6. Premier, Inc. (NASDAQ:PINC)
YTD Share Price Decline as of August 13: 23.67%
Number of Hedge Fund Holders: 21
Premier, Inc. (NASDAQ:PINC) provides healthcare products and services, and its operations are divided into two segments – Supply Chain Services and Performance Services. In the first segment, it supplies surgical products, laboratory equipment, pharmaceuticals, and IT products. The second segment provides services and equipment to optimize performance through clinical intelligence. On August 10, Premier, Inc. (NASDAQ:PINC) declared a $0.21 per share quarterly dividend, in line with previous. The dividend is distributable on September 15, to shareholders of record as of September 1.

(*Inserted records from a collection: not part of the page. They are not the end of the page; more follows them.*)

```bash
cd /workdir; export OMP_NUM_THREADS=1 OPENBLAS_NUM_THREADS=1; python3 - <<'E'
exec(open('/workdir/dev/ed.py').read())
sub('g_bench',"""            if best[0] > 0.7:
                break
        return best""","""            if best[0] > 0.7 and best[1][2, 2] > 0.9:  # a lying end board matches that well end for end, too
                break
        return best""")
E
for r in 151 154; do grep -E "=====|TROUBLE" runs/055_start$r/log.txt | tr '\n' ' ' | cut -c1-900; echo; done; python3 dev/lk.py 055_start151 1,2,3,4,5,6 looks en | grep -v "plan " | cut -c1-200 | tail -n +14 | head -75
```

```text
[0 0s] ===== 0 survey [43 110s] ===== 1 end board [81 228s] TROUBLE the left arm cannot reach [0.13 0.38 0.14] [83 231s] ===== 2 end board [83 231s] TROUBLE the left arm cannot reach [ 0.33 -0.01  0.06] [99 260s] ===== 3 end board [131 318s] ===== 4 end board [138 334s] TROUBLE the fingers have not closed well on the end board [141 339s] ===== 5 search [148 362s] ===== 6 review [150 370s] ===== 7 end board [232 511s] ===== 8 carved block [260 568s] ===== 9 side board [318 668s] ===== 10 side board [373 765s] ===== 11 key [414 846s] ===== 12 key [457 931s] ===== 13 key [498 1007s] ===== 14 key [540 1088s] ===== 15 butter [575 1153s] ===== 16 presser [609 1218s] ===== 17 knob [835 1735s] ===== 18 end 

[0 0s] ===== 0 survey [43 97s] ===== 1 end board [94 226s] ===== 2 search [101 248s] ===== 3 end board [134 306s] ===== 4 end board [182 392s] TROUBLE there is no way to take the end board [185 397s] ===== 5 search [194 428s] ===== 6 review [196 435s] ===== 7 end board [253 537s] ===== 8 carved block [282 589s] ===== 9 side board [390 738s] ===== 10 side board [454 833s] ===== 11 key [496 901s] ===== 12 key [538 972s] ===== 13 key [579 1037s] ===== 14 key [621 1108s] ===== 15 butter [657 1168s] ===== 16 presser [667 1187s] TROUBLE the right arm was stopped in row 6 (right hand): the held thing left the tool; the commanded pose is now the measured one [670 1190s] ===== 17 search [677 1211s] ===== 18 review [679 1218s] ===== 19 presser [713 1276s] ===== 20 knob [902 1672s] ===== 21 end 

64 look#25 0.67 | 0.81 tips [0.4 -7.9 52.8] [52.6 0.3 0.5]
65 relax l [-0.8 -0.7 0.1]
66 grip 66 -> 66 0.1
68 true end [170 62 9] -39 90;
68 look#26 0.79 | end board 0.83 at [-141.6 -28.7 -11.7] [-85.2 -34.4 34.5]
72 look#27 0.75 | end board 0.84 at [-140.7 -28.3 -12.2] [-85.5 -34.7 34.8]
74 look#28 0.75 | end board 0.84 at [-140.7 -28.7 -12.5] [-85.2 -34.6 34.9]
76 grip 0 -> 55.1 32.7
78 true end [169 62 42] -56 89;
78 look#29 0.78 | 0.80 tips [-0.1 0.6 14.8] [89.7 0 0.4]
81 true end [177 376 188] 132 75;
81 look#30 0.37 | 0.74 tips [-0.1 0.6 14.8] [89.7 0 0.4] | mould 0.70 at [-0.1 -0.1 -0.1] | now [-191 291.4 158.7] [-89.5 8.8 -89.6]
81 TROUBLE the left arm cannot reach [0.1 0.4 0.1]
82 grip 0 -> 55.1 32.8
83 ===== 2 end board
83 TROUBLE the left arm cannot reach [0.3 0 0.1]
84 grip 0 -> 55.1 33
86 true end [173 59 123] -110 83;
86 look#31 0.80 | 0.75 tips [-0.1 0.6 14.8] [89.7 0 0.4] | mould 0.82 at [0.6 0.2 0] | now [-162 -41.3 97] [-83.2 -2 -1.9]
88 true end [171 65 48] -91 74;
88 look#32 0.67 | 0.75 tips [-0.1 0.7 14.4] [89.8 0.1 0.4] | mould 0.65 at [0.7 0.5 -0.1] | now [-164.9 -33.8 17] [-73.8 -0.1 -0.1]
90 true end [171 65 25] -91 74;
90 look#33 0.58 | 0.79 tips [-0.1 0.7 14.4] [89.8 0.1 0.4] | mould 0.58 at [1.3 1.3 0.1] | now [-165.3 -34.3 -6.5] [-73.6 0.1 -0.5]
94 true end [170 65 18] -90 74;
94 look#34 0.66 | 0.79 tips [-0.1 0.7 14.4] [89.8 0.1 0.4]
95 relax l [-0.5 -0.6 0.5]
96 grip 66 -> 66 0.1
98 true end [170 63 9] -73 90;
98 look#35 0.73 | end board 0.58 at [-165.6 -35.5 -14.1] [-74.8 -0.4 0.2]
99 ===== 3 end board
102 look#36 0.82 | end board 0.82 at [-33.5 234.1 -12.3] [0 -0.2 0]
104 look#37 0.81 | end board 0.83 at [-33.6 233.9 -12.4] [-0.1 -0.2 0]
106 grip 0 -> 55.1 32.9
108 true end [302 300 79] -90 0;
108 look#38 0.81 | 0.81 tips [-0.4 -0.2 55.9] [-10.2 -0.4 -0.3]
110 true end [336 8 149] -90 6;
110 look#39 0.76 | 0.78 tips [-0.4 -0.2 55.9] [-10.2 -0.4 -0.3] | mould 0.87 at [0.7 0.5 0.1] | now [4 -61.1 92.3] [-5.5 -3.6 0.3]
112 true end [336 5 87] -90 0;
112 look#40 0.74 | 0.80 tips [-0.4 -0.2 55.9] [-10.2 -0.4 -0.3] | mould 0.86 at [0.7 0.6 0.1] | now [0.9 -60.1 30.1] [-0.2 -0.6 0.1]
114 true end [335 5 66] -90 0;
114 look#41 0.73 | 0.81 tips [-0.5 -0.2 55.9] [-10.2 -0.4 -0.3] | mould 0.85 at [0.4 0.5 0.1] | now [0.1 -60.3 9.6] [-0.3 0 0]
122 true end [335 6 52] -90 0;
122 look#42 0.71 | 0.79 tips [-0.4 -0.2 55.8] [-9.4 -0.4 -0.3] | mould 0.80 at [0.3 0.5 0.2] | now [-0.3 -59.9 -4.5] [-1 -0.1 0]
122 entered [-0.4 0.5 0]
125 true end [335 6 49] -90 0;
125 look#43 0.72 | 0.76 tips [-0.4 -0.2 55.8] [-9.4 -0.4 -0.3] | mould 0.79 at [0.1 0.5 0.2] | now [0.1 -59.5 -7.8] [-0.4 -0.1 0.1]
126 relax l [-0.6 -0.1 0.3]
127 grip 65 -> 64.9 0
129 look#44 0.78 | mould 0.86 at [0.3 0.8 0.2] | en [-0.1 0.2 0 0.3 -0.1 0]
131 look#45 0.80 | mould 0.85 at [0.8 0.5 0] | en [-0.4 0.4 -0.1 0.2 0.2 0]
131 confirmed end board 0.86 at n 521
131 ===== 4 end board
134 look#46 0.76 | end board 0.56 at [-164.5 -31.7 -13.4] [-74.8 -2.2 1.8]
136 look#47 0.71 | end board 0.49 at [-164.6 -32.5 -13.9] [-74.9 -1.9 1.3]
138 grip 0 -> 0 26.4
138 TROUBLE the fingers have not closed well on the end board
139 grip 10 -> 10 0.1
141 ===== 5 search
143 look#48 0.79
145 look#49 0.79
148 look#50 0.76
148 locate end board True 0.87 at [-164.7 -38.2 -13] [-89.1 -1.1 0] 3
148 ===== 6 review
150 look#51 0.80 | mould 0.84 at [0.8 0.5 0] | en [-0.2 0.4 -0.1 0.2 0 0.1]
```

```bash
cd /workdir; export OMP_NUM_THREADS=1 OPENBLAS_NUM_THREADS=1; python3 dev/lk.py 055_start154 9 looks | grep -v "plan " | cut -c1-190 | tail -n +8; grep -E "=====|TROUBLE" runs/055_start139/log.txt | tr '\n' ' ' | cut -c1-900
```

According to Insider Monkey’s first quarter database, 21 hedge funds were long Premier, Inc. (NASDAQ:PINC), as compared to 19 in the last quarter. Steve Cohen’s Point72 Asset Management is the largest shareholder in the company, with 1.4 million shares worth $45 million.
Like Moderna, Inc. (NASDAQ:MRNA), Apellis Pharmaceuticals, Inc. (NASDAQ:APLS), and NovoCure Limited (NASDAQ:NVCR), Premier, Inc. (NASDAQ:PINC) is one of the worst performing stocks in the healthcare sector.